A method of supporting axle of the train of lifting, when passing through at least each vehicle curve ahead of the respective vehicle
Each <br/> longitudinal direction supporting rigidity to the steering truck wheel sets which respectively located on the head and tail is place between the wheel axes of the head and tail
A train wheel axle supporting method , wherein each wheel axle is supported so that the wheel axle to be placed is softer than the support rigidity in the front-rear direction of each steering bogie . 2. The method according to claim 1, wherein each of the steering carts is a bolsterless steering cart .
A method for supporting a wheel set of a train , wherein each of the vehicles is supported by the steering bogie . 3. The train wheel axle support method according to claim 1, wherein each wheel axle is always supported as described above. 4. A vehicle body is supported by a plurality of bolsterless steering cars, and a front and rear position of each of the plurality of steering cars is provided.
In railway vehicle respectively supporting the wheel shaft at location, against the steering bogie of each wheel axis, respectively located on the body of the front and rear ends
The front and rear axle and rear axle
A railway vehicle characterized by being softer than the longitudinal support rigidity of a wheel axle positioned between the axle and a steering bogie with respect to each steering bogie . 5. the vehicle body front and rear, front and rear respectively 2
The railway vehicle supported by the steering bogie of bolsterless system axis, the wheel axis positioned on the front side of the front of the steering bogie, of the front portion
And the longitudinal direction of the support stiffness against the steering bogie, the axle located at the rear side of the rear of the steering <br/> truck, against the steering bogie of the rear portion
That a longitudinal direction supporting rigidity, while the relatively soft, the wheelset positioned on the rear side of the front of the steering bogie, of the front portion
And the longitudinal direction of the support stiffness against the steering bogie, the axle located in front of said rear steering <br/> truck, against the steering bogie of the rear portion
A railcar having a relatively rigid support stiffness in the front-rear direction . 6. The railway vehicle according to claim 4, wherein the steering bogie is a pendulum bogie.
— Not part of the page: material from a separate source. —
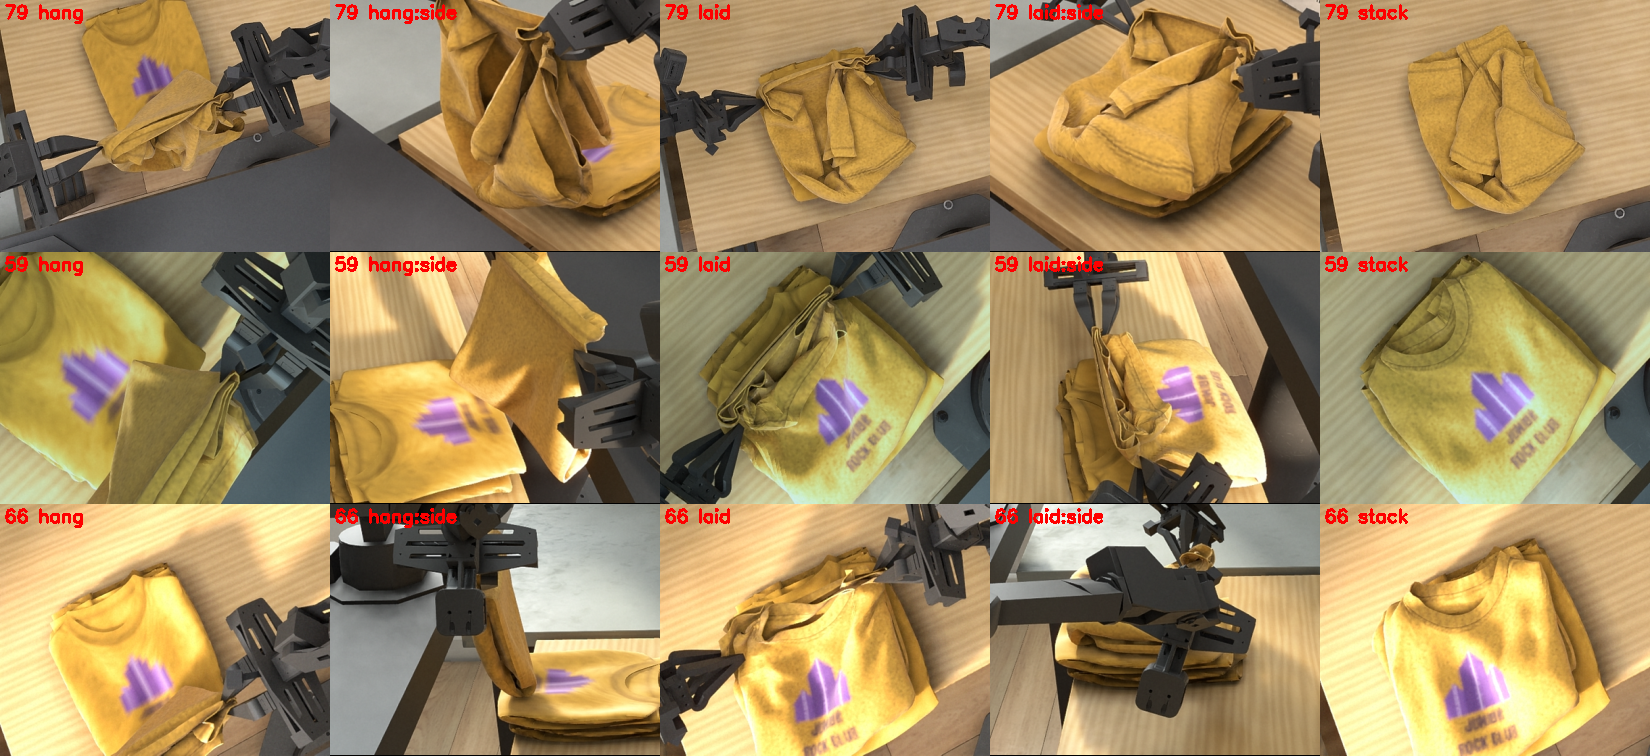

Wherein said steering truck, each of said axle, a steering bogie of the front and rear biaxial with intervening axial spring device coupled with the bogie frame for rotation relative to the bogie frame constituting the the steering bogie A flexible coupling is provided between the shaft spring device of one of the wheel sets and the bogie frame so as to be elastically deformable in the front-rear direction, and the shaft spring device of the other shaft is rigidly connected to the bogie frame. The railway vehicle according to any one of claims 4 to 6, wherein the railway vehicle is configured as follows. 8. The railway vehicle according to claim 7, wherein a laminated rubber laminated so as to sandwich rubber between base metals is used as said elastic support means. 9. The railway vehicle according to claim 8, wherein the laminated rubber is fixed to the bogie frame at the upper layer of the base metal, is secured to the shaft spring device at the lower base metal, these metal base Is a railway vehicle characterized in that rubber is sandwiched from above and below, from left and right, and not from front to back. 10. A train formed by the railway vehicle according to any one of claims 4 to 9.